The Limits Of Human Design

December 28, 2010 As the final remains of the year 2010 passes into a new year, it feels a fitting time to reflect a little deeper upon our existence, and the ongoing human journey of survival.

Kids Viewing Their Technology Devices

What comes over a man, is it soul or mind—
That to no limits and bounds he can stay confined?
You would say his ambition was to extend the reach
Clear to the Arctic of every living kind.
Why is his nature forever so hard to teach . . .

There are roughly zones whose laws must be obeyed.
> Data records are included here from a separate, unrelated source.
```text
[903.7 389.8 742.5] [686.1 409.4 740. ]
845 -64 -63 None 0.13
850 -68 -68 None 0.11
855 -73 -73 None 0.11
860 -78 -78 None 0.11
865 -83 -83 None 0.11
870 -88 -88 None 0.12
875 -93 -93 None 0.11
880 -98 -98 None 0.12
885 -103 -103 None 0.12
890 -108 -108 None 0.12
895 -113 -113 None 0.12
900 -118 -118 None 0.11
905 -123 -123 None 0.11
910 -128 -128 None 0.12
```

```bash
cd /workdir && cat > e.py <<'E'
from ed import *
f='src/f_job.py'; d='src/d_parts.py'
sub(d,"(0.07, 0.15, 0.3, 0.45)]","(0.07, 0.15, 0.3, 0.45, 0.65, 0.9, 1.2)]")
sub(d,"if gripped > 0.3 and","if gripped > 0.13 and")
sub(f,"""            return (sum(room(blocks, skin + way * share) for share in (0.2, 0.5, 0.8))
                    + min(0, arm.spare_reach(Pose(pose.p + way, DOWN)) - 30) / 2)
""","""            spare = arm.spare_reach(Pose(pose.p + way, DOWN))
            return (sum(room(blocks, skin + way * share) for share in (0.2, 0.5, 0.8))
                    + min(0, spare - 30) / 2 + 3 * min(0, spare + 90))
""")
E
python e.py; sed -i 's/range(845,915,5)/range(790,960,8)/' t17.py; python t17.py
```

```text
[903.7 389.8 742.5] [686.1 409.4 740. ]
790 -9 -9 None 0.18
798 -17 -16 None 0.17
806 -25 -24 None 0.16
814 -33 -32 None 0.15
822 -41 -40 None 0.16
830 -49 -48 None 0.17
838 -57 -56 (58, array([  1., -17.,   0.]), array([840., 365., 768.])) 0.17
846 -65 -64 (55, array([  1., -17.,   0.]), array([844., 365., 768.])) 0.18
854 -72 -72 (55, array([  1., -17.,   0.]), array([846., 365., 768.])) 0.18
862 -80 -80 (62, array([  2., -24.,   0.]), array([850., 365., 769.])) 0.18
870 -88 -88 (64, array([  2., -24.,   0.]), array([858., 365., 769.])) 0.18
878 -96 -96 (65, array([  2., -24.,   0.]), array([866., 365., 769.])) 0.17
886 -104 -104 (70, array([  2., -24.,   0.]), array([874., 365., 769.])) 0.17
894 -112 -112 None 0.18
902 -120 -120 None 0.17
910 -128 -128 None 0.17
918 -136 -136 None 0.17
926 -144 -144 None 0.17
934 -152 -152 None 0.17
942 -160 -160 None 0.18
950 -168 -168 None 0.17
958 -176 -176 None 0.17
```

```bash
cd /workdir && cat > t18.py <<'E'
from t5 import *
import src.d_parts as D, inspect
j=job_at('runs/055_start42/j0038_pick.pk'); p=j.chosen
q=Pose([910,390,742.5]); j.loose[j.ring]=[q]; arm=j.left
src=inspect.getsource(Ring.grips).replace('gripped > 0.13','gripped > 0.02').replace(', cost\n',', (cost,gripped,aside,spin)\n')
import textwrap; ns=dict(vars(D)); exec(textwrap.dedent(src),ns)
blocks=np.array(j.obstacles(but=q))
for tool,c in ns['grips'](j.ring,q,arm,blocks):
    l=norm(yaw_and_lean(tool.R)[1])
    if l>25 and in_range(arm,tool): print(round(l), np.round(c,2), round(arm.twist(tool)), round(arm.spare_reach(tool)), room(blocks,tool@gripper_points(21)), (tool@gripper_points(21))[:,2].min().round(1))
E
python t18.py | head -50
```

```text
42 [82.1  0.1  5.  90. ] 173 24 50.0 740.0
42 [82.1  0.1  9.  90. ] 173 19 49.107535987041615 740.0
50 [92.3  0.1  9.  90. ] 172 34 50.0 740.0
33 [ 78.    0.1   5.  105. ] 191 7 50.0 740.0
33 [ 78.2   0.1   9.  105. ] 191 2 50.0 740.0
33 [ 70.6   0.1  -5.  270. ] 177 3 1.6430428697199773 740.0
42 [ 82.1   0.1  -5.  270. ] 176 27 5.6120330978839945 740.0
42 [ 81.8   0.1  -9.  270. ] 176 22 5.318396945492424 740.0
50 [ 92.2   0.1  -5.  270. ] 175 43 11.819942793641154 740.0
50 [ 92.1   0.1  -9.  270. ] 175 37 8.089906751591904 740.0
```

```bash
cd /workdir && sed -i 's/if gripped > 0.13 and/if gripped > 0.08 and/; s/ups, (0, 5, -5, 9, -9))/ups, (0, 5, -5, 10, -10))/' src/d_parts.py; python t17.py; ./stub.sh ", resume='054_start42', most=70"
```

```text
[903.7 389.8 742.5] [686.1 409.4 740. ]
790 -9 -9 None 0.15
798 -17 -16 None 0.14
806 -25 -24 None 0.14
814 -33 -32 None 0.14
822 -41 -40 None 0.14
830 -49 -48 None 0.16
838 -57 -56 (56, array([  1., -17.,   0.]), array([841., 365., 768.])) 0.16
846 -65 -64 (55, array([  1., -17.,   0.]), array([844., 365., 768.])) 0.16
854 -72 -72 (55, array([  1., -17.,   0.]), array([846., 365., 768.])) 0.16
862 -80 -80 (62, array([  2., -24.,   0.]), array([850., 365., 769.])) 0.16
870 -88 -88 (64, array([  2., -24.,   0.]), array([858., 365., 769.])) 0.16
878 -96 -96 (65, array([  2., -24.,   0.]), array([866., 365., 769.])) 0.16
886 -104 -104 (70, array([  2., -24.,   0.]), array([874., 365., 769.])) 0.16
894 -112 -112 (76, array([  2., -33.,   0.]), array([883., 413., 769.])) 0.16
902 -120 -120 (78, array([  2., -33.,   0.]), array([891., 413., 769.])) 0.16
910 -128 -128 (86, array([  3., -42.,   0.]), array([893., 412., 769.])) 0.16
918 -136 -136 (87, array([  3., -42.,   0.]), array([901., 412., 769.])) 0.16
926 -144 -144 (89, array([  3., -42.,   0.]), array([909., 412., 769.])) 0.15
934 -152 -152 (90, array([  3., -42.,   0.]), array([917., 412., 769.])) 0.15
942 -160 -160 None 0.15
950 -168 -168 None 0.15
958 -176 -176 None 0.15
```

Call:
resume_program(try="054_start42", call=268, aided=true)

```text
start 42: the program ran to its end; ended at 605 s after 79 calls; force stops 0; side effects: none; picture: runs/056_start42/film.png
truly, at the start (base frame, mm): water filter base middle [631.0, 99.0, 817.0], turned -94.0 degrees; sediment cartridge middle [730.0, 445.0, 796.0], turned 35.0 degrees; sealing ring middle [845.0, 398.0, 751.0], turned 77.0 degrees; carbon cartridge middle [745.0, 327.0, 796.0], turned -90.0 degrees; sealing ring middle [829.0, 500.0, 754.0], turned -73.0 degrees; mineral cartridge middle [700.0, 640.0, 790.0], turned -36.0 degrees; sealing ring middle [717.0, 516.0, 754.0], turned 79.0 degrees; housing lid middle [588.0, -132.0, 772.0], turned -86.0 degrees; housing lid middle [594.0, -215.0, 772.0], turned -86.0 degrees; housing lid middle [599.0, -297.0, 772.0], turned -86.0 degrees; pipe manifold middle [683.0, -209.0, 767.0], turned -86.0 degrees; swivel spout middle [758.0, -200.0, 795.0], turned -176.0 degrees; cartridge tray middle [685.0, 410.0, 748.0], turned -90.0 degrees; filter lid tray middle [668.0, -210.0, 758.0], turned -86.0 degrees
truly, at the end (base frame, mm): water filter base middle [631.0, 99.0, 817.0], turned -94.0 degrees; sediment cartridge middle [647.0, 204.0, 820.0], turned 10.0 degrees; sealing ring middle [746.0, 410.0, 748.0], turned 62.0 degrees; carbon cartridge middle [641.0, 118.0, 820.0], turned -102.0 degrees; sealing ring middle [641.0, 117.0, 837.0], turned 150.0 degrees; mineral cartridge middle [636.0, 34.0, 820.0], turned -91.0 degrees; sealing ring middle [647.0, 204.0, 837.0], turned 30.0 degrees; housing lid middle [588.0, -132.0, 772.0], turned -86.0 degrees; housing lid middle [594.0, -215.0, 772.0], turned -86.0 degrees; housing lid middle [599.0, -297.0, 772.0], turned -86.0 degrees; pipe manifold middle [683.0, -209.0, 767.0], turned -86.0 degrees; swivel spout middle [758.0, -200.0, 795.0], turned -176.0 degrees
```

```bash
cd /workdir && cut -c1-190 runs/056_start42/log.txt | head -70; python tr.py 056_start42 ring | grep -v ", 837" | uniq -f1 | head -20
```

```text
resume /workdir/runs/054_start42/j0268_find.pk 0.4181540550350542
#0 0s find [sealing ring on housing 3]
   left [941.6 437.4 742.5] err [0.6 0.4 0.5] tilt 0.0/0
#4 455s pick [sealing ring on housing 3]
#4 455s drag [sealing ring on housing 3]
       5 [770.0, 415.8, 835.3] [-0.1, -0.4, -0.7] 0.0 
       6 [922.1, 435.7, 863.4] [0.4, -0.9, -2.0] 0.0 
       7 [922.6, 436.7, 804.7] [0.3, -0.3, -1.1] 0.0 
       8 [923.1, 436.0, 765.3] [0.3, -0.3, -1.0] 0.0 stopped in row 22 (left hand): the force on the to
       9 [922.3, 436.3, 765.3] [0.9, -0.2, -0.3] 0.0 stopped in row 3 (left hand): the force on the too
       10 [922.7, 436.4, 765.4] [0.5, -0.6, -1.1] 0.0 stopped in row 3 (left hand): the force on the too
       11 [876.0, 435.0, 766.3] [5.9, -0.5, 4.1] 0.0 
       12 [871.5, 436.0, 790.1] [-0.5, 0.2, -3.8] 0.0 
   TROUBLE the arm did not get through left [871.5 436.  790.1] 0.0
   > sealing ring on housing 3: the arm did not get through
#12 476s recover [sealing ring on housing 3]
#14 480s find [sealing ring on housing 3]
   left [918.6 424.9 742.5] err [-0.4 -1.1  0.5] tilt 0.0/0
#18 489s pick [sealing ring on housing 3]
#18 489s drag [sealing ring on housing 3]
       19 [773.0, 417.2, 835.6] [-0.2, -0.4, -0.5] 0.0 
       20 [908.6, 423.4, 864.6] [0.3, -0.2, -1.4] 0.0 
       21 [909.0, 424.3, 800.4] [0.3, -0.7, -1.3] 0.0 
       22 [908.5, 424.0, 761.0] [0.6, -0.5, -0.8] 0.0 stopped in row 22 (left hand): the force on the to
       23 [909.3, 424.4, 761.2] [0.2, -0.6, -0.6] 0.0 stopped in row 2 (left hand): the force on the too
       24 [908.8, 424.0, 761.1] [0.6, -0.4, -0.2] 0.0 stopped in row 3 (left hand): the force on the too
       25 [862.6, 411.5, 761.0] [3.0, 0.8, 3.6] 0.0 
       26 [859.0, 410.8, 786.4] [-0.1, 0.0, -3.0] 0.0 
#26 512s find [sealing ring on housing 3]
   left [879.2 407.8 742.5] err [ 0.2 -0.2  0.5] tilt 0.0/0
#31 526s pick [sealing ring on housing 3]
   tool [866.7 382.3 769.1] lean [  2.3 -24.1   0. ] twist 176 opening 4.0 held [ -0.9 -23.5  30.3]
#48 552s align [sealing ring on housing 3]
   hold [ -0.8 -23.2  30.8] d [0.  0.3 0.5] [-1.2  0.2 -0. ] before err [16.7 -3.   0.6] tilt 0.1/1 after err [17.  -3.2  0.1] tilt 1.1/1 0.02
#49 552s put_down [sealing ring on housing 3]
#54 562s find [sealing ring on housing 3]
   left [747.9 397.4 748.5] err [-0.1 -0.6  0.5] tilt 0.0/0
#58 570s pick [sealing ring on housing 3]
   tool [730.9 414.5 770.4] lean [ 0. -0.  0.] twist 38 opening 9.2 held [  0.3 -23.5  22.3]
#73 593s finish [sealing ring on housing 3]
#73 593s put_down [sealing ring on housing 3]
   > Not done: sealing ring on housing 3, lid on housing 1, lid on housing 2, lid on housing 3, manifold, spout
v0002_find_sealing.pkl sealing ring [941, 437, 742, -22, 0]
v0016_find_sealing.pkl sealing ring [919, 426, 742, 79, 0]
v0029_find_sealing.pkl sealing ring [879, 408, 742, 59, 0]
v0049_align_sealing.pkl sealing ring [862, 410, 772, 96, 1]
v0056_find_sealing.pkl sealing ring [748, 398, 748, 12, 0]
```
from “There Are Roughly Zones,” Robert Frost, 1936

In The Zone, an article written in Vision, a website that describes its goal:“…to give our readers a deeper understanding of the causes of problems with which humanity wrestles,” and does so, stating, “without seeking to proselytize”, but using the Bible as a source of wisdom, and moral perspective.

In this essay, the question goes underneath the surface of technology itself, whether applied to genetic engineering (now considered an older, new technology), or the new field of “synthetic biology”, where a bacterium was created by scientists in a lab, the question of how man pursues the use of new technologies— to what end, and to serve what purpose? Should the use of new technologies (by definition, whose implications are not well understood) have limits imposed upon it, or allowed to remain largely self-regulated by the scientific community, and the individual scientists directly involved with their own experiments?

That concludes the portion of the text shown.